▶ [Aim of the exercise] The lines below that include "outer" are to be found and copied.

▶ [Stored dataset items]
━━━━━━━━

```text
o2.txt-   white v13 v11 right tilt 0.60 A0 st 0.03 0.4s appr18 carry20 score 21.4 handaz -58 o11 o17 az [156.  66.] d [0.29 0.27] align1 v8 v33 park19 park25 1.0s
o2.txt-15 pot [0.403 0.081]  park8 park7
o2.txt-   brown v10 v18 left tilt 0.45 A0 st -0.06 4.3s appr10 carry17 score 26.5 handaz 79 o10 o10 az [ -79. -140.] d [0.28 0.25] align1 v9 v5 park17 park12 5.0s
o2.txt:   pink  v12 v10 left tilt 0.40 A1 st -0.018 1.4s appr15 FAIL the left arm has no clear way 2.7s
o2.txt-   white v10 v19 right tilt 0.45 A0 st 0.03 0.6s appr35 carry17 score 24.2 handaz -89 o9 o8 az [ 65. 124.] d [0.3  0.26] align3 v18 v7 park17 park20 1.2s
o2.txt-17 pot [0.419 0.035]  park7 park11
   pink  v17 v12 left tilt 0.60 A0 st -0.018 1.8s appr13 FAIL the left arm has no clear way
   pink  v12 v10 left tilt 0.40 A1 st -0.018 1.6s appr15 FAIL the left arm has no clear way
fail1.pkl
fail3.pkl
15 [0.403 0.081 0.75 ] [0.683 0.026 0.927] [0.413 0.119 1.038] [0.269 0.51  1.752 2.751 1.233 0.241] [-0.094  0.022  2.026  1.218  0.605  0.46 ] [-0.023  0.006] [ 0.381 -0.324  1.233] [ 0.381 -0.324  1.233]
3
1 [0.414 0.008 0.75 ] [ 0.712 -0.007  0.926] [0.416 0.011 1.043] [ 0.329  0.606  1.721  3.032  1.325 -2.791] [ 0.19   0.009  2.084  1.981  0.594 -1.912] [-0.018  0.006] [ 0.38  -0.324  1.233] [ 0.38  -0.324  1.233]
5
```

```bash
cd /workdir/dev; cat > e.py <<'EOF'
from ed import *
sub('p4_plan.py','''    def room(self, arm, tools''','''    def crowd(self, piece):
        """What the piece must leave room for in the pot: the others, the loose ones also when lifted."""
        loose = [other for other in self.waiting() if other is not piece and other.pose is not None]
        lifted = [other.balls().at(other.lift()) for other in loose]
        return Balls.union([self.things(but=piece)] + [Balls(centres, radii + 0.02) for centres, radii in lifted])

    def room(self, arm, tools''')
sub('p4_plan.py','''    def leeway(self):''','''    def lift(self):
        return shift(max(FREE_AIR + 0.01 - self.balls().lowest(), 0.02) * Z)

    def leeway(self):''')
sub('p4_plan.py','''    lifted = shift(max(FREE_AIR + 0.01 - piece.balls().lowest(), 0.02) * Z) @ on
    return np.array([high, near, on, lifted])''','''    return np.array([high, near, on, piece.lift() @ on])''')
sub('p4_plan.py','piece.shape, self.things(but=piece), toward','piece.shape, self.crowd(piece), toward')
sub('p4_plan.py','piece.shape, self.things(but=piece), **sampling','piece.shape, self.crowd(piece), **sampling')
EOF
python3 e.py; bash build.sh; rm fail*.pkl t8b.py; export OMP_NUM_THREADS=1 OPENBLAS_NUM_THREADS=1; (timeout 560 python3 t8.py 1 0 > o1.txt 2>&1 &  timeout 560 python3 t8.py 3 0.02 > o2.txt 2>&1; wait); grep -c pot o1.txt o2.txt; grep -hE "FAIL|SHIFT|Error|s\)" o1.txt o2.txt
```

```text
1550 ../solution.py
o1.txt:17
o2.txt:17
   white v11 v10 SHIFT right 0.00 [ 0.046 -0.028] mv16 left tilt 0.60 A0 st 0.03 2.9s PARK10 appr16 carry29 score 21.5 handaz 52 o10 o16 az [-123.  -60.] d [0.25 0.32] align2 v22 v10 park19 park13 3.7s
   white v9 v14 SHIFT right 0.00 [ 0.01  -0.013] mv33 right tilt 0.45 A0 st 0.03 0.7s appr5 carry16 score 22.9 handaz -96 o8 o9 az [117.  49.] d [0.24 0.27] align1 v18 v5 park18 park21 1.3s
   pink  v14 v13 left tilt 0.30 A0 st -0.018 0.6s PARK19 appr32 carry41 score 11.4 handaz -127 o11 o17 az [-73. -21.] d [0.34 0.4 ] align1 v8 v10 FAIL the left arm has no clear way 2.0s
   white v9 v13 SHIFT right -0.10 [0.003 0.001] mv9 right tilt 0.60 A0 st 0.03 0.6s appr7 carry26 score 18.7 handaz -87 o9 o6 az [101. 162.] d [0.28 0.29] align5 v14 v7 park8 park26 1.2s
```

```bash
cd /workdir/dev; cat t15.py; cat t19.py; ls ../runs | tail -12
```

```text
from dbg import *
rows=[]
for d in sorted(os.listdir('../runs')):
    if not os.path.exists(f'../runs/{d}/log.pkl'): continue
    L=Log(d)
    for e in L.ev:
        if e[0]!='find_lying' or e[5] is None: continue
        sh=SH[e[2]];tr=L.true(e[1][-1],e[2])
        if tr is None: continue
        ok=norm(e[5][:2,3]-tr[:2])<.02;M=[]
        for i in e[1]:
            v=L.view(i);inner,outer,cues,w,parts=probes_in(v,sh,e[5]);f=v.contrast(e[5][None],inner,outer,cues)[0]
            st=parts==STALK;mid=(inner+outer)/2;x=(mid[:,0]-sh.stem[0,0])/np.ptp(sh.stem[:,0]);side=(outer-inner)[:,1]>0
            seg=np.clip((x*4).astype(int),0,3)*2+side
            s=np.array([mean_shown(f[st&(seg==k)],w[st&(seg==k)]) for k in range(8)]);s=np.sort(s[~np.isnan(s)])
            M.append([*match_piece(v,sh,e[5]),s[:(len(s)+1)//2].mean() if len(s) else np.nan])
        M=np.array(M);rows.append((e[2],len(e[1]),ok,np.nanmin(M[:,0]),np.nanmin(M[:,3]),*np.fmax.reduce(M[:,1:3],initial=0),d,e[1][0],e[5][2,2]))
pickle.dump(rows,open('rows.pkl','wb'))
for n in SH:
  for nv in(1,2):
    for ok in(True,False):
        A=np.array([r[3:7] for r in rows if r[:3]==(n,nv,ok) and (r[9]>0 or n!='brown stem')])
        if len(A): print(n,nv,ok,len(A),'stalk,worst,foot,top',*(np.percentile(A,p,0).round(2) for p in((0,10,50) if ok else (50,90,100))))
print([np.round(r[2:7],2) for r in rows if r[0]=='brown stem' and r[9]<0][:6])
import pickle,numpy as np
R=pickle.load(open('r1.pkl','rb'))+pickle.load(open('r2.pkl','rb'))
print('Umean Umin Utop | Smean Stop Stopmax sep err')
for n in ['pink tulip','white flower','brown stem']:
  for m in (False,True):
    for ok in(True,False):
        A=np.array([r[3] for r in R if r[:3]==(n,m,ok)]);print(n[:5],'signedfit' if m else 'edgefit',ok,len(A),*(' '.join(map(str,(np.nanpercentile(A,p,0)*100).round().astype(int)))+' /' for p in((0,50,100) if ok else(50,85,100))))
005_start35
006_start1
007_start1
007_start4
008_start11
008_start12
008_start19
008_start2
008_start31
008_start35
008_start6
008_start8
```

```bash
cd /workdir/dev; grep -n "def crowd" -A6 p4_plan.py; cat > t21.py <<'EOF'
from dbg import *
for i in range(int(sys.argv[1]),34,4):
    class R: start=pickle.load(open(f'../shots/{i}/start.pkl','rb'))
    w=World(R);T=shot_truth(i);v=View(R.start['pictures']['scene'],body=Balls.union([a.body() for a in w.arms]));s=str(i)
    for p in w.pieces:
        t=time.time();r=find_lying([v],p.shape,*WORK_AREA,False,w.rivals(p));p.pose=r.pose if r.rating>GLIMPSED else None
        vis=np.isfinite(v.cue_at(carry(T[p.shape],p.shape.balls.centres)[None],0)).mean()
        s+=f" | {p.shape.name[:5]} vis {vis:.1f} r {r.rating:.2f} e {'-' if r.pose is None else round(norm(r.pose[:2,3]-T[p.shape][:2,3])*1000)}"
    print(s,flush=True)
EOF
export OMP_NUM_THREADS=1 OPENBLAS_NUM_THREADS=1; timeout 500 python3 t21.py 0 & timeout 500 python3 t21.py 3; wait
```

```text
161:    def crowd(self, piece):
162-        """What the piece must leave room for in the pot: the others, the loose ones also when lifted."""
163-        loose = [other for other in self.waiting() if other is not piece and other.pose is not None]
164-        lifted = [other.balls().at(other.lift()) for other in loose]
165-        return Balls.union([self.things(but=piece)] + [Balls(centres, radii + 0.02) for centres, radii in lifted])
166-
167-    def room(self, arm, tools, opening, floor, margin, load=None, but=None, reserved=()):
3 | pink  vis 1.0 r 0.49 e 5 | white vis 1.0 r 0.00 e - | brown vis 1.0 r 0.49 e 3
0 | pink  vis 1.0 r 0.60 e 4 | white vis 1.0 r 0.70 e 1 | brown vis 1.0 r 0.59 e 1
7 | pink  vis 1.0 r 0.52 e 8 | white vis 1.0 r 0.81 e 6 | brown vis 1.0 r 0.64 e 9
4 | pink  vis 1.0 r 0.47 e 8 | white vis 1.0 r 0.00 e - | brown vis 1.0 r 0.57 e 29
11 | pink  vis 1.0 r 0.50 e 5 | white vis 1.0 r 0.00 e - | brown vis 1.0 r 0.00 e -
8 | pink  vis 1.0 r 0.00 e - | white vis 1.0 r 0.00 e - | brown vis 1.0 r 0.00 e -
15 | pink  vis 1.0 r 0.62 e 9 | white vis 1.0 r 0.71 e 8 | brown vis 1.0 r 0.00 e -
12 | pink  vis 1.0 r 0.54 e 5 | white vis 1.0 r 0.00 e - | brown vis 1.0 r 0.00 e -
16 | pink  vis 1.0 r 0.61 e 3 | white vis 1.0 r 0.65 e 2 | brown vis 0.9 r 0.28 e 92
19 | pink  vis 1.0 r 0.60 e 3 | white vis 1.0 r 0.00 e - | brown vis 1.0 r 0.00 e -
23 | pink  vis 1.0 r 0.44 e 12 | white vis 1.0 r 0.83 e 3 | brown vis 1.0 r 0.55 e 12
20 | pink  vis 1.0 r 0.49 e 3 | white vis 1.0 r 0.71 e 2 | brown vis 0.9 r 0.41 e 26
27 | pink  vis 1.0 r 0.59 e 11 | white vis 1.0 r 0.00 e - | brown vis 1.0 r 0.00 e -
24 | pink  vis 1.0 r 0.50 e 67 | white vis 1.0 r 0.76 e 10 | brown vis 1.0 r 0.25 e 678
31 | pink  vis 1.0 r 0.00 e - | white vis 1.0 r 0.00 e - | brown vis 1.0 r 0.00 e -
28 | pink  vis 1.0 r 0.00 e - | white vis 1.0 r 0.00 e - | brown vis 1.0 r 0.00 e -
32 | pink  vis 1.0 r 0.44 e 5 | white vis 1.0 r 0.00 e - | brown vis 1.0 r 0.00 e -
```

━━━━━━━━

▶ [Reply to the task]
            v=L.view(i);inner,outer,cues,w,parts=probes_in(v,sh,e[5]);f=v.contrast(e[5][None],inner,outer,cues)[0]
            st=parts==STALK;mid=(inner+outer)/2;x=(mid[:,0]-sh.stem[0,0])/np.ptp(sh.stem[:,0]);side=(outer-inner)[:,1]>0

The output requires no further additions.